There are very few pitchers who are reliable enough to take early in the draft.  Johan Santana and Tim Lincecum are the two who jump to mind immediately, although Johan has had elbow problems and velocity loss in the past couple seasons.

Investing a huge amount of money or top draft pick on a pitcher is putting a lot of eggs in a very fragile basket.

Also, quality pitching comes into the league pretty often.  Every year, there are guys who will surprise you with dramatic comebacks (Cliff Lee) or dominate right out of the minors (Tim Lincecum a couple years ago). 

Active teams can scour the wire looking for bargains and often get great production at little cost by playing matchups.

Lastly, good hitting comes into the league very, very seldom. Puny contact hitters do not suddenly become sluggers and most breakout candidates get snapped up far too early or for way too much, like Justin Upton last year and possibly this year. 

You cannot expect to be the team that gets a Ryan Braun or Carlos Pena off the waiver wire. It is wise to invest in reliable hitters early, while snapping up a few "lottery tickets" in the last couple rounds or for a dollar if possible.

Question Two: How far do you trust your instincts?

That's a tough question to answer because everyone has different predilections.  Believing that Jacoby Ellsbury and Jason Bay are going to have phenomenal years is not useful until you can translate that belief into quantifiable projections.

I would take a close look at the PECOTA projections for this year (subscriber only at but totally worth it) and see if your projects seem reasonable.  If they are on the high side, that's fine, trust your gut!

But here's the caveat: You should be trying to maximize value at every turn in the draft. So even if you think Jason Bay is worth of a second-round pick, you should note that his current average draft position (ADP) is 38th on ESPN.

As a rule, you should take a player as late as you possibly can to maximize your profit.  If you take him round two, he HAS to have a huge year for you to break even.  Note that you can only break even or lose value in this situation.

But if you can wait until round three and grab him, then you create a situation where he will most likely break even for you, and possibly even create excess value. That is how you win fantasy leagues.

Question Three: Do you nominate the player you want or nominate someone to make others spend their money?

This depends on who is in your league. If you know your opponents, then try to make them overpay for their favorite players.

For example, if one of your friends is a huge Yankees homer, nominate Derek Jeter early. He'll probably have, in his mind, plenty of money to spend to make sure Jeter is his. 

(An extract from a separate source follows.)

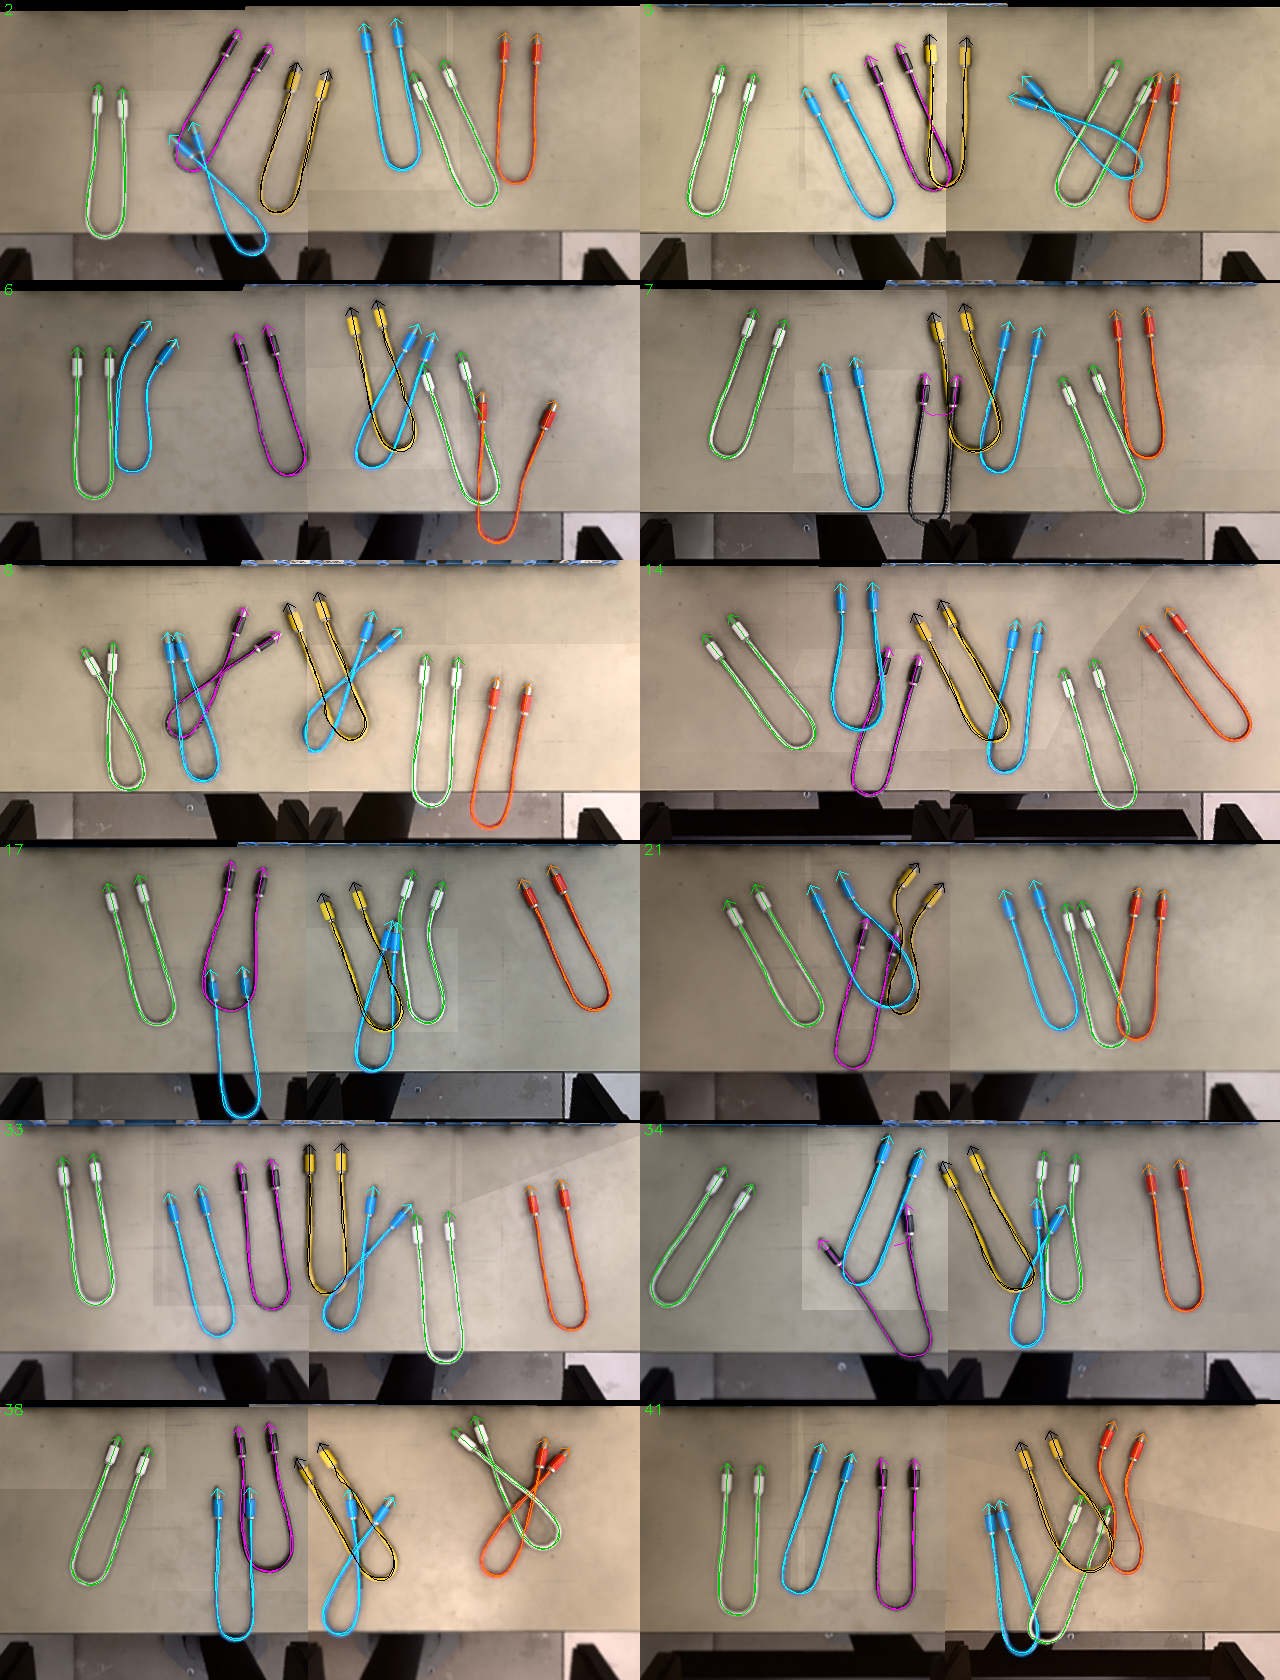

Make sure he pays at least sticker price (that is, average draft price). If you get stuck with Jeter at less than that, well, now you have a bargain on your hands. It's win-win.

If you don't know your opponents, there are a couple strategies to take.  Some try to nominate the guys they want early, believing that people will be loathe to overspend right away. 

This is sometimes true but it can also be risky. Some avoid the players they want to try for a bargain later in the draft when people have less money to spend. Both can work but I usually try to nominate players who have big names but are, in my opinion, overrated. 

That way, I can try to get people to overpay so I'll have a free hand later in the draft.

However, I usually don't go into a draft with any particular players I want.  I have my projections and dollar amounts I'm willing to pay.

I never, ever go over my ceiling unless I have gotten outstanding bargains early in the draft and can afford to lock in production for an extra dollar or two.

Remember that you're not playing for sentimental value, you're playing to win.  As far as fantasy goes, it doesn't matter what the name on the jersey says, what matters are the stats that the player puts up. Don't pay for a name; pay for stats.

Question Four: Homerism

Don't pay for a name; pay for stats.  I know I just repeated myself, but it's equally relevant here.  All of the players you named, with the exception of Drew, will likely be great this year.

But all that excellence is worthless if you overpaid and can't surround that core with complementary talent.

One of the great benefits of fantasy baseball is that it forces you to learn about players you normally would not care about. 

It teaches you that the Pittsburgh Pirates aren't a complete black hole (Doumit and McClouth will be relevant), the Royals have some great young talent (Greinke, Soria, Butler, Gordon), and many of the Yankees are overrated (Jeter, Pettitte).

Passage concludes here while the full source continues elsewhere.